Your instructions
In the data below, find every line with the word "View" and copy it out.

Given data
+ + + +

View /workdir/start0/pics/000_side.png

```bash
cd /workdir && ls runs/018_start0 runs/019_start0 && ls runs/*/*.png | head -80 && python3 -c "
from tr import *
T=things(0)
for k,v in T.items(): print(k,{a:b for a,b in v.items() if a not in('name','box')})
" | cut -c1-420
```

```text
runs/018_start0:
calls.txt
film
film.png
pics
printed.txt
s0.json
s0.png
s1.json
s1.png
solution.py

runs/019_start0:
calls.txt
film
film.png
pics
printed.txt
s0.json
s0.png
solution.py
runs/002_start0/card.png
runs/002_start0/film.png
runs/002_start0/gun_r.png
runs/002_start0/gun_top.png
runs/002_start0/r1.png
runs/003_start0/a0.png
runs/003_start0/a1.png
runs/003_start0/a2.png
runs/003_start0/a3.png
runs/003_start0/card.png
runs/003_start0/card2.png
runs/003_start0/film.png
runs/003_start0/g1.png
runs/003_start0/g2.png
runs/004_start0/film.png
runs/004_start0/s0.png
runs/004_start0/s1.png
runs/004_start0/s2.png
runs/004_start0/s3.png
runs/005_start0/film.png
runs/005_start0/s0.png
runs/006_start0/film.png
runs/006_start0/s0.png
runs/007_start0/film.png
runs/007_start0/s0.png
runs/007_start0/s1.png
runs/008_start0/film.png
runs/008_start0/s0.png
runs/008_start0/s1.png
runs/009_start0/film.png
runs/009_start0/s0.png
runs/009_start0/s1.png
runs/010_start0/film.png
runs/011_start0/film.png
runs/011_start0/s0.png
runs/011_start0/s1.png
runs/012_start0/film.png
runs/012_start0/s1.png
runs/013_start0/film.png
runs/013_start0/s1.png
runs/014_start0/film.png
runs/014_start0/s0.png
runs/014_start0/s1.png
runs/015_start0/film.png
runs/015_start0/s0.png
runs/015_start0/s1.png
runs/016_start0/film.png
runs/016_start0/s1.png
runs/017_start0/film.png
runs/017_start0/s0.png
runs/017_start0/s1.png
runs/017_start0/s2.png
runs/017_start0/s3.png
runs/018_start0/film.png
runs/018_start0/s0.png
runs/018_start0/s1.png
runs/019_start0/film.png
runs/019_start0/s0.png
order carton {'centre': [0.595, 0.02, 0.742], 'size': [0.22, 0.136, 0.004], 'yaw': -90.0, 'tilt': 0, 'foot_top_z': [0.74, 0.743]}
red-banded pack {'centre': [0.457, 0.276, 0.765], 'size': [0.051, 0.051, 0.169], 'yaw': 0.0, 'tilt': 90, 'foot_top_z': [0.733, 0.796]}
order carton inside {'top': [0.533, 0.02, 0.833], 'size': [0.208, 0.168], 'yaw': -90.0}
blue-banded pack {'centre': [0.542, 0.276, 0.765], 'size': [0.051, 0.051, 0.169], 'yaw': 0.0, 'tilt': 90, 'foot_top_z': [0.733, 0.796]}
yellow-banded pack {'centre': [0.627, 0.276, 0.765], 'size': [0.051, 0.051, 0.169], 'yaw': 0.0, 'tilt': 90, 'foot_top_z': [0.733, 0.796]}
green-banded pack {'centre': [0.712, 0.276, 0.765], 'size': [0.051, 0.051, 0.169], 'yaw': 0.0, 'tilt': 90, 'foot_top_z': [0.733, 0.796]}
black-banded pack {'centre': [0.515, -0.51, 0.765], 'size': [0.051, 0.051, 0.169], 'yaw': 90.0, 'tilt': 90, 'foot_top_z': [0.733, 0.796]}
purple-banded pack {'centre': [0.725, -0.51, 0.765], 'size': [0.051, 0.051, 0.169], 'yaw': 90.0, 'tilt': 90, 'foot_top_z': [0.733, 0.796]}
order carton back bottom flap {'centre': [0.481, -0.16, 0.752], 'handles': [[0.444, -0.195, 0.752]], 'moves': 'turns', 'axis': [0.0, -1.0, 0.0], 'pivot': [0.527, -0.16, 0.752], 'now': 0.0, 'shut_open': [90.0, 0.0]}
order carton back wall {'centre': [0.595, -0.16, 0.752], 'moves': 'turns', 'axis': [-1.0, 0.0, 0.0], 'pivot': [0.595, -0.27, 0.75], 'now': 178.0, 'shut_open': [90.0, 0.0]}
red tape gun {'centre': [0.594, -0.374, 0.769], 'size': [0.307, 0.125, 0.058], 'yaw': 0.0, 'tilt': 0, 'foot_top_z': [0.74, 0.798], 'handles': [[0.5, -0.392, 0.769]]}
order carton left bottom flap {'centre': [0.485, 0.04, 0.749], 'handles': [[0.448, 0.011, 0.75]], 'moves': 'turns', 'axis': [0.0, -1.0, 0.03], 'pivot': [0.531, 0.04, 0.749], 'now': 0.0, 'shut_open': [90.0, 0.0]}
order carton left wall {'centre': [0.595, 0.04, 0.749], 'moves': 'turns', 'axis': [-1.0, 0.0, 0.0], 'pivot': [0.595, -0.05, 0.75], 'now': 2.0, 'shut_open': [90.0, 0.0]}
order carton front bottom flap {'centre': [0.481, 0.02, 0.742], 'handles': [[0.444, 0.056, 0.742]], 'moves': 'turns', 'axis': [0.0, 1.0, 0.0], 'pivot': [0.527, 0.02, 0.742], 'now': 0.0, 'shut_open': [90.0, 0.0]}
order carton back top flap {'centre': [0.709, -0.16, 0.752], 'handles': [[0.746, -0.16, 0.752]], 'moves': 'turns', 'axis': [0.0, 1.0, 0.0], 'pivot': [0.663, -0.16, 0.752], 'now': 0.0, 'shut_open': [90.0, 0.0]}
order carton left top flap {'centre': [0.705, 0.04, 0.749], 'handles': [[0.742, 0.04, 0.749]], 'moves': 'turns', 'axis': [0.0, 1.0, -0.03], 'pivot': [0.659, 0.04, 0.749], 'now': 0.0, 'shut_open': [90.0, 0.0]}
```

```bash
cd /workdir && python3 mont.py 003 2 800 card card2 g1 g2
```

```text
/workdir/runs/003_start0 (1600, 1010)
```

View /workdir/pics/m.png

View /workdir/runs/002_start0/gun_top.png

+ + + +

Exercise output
View /workdir/start0/pics/000_side.png
View /workdir/pics/m.png
View /workdir/runs/002_start0/gun_top.png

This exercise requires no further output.